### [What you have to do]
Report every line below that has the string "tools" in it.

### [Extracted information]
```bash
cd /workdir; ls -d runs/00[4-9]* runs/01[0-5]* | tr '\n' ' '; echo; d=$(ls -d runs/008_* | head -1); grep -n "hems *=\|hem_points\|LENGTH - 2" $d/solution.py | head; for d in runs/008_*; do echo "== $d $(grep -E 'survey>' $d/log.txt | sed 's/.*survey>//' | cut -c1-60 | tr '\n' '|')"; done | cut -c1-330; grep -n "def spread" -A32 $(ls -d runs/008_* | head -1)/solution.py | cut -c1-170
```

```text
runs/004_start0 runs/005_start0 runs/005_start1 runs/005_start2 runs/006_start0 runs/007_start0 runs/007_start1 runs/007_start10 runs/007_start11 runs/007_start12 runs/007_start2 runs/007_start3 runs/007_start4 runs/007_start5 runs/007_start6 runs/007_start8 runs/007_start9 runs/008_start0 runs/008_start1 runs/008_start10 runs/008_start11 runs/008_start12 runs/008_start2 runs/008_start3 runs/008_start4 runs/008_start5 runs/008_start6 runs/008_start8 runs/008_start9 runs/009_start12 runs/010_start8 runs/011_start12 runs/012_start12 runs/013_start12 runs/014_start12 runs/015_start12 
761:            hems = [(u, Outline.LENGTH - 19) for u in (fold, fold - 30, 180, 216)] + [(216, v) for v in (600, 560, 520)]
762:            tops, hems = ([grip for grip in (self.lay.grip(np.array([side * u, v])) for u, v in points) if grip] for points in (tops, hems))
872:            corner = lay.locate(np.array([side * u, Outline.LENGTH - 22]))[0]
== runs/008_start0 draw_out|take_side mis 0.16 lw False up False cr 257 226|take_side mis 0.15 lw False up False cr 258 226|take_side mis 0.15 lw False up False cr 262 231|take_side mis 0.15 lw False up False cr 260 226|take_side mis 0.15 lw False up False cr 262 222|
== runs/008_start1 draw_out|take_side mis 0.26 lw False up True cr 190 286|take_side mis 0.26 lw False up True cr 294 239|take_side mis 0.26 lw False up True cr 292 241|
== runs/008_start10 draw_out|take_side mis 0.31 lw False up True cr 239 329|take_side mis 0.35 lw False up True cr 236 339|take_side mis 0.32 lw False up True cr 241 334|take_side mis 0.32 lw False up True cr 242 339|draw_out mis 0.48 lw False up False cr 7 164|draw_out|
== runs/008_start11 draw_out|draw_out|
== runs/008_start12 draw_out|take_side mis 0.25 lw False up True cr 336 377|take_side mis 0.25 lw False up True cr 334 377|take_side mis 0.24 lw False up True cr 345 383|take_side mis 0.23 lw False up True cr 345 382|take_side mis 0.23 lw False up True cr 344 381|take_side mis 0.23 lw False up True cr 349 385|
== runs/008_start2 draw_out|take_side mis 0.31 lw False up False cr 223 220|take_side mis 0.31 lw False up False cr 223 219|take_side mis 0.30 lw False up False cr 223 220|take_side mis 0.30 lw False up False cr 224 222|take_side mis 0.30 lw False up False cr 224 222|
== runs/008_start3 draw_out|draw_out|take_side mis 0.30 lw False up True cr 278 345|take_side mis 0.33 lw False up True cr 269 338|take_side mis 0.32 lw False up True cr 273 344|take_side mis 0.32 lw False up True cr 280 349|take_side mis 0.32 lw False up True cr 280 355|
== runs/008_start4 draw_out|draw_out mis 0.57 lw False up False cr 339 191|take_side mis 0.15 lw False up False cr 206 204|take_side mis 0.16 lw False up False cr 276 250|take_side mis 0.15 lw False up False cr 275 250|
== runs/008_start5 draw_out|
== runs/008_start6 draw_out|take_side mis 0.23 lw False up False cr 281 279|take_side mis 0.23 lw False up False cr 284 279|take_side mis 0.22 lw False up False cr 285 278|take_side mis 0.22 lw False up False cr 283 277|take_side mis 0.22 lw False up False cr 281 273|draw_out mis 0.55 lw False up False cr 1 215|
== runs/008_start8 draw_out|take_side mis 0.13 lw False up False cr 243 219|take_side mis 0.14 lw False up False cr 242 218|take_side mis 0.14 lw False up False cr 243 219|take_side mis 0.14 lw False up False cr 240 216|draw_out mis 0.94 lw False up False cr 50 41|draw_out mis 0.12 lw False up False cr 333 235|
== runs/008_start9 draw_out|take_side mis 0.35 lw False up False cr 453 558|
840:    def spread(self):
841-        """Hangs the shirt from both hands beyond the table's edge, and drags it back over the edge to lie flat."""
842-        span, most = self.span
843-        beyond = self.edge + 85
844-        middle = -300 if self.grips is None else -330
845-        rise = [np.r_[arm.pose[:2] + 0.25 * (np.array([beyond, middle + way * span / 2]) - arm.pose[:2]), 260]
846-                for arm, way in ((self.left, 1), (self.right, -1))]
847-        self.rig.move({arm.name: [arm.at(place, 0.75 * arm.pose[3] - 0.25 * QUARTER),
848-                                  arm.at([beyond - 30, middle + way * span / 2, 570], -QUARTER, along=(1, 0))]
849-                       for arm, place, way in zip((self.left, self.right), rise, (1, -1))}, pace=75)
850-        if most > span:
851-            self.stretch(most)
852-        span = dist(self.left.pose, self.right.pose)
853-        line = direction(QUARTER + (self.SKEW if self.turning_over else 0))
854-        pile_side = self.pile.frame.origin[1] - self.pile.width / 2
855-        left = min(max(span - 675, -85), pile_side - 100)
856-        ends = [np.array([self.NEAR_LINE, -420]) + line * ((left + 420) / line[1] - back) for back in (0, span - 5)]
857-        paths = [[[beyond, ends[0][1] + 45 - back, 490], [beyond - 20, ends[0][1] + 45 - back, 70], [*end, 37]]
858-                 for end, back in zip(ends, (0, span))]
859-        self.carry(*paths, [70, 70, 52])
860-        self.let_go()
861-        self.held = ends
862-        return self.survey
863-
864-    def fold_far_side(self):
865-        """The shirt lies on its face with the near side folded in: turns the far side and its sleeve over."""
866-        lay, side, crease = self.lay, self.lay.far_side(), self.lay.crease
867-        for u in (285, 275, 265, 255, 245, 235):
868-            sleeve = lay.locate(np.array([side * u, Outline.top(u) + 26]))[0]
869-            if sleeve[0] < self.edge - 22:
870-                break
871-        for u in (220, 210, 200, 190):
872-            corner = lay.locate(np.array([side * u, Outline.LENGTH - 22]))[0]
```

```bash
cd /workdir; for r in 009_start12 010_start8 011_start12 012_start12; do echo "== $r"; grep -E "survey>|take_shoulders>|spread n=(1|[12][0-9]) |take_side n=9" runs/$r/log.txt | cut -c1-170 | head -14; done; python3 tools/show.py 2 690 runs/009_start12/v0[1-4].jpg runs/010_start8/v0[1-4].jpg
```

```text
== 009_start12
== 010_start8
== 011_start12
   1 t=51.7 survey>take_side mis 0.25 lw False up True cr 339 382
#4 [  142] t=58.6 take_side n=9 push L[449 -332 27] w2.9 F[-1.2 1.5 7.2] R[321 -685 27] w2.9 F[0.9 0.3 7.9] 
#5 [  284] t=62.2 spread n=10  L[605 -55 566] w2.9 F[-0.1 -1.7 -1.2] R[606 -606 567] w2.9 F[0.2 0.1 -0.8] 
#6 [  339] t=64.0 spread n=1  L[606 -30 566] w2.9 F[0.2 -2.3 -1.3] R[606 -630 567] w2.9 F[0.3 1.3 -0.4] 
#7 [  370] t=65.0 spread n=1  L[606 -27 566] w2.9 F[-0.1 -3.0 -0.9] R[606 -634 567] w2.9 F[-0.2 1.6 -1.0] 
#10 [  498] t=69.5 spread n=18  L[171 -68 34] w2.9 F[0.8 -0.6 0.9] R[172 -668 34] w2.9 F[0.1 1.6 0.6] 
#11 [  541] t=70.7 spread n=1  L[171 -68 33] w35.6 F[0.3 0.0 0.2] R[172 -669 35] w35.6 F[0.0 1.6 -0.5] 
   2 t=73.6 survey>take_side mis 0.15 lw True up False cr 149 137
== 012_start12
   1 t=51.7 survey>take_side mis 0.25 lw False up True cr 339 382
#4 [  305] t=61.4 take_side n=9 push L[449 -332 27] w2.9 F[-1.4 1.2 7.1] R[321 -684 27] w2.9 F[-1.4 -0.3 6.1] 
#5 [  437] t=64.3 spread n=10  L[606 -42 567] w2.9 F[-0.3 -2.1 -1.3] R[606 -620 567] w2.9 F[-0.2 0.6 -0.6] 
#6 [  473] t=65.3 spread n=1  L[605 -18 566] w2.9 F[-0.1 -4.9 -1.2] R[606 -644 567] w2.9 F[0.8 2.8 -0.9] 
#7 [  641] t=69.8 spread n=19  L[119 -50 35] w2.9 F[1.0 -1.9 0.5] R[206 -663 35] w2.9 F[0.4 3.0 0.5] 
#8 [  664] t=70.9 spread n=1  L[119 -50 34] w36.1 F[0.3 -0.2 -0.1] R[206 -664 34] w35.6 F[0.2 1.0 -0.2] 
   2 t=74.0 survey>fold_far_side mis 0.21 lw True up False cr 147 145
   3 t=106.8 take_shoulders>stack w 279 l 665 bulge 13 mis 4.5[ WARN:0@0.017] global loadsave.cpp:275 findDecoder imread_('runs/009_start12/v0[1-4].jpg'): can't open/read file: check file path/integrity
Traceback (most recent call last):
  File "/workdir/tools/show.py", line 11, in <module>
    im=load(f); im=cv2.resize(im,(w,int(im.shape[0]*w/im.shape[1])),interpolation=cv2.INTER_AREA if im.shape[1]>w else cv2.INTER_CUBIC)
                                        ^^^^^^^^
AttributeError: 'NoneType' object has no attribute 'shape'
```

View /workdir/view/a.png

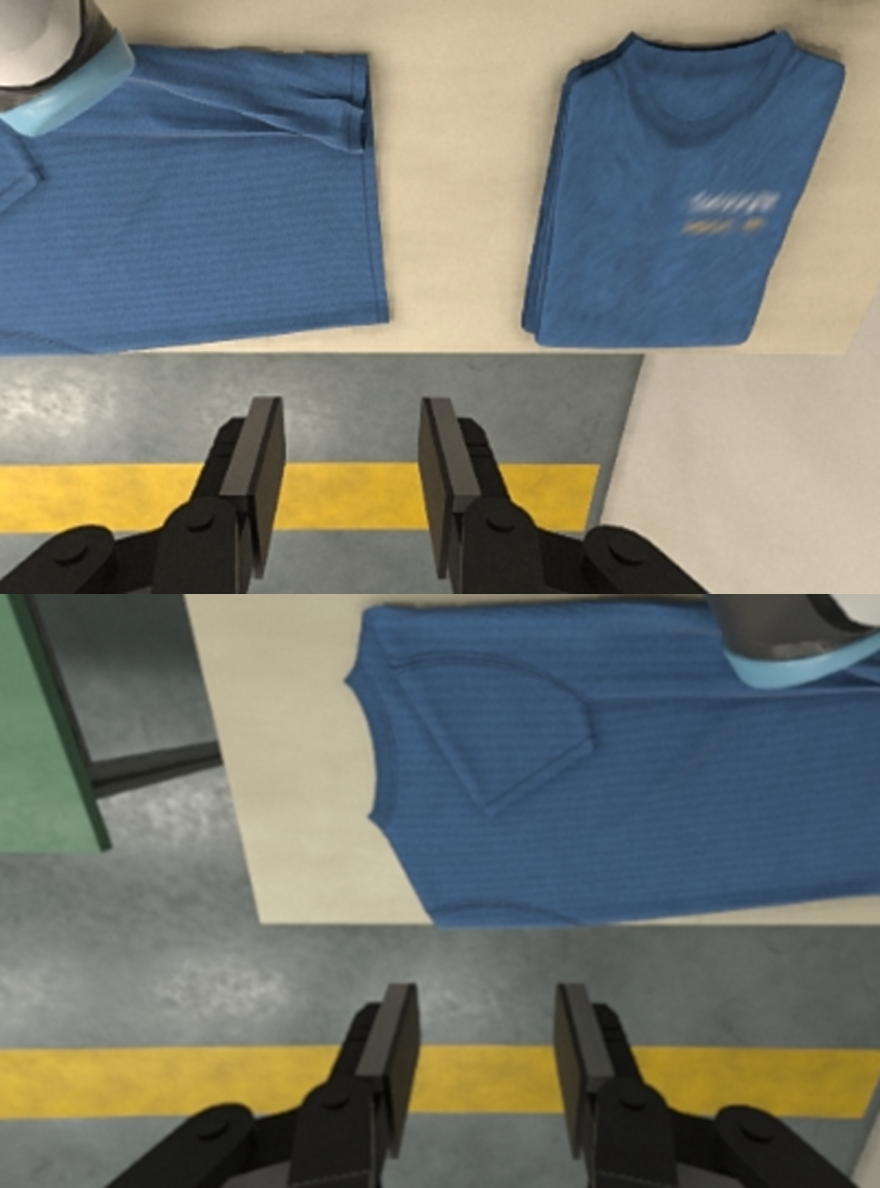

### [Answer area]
cd /workdir; for r in 009_start12 010_start8 011_start12 012_start12; do echo "== $r"; grep -E "survey>|take_shoulders>|spread n=(1|[12][0-9]) |take_side n=9" runs/$r/log.txt | cut -c1-170 | head -14; done; python3 tools/show.py 2 690 runs/009_start12/v0[1-4].jpg runs/010_start8/v0[1-4].jpg
  File "/workdir/tools/show.py", line 11, in <module>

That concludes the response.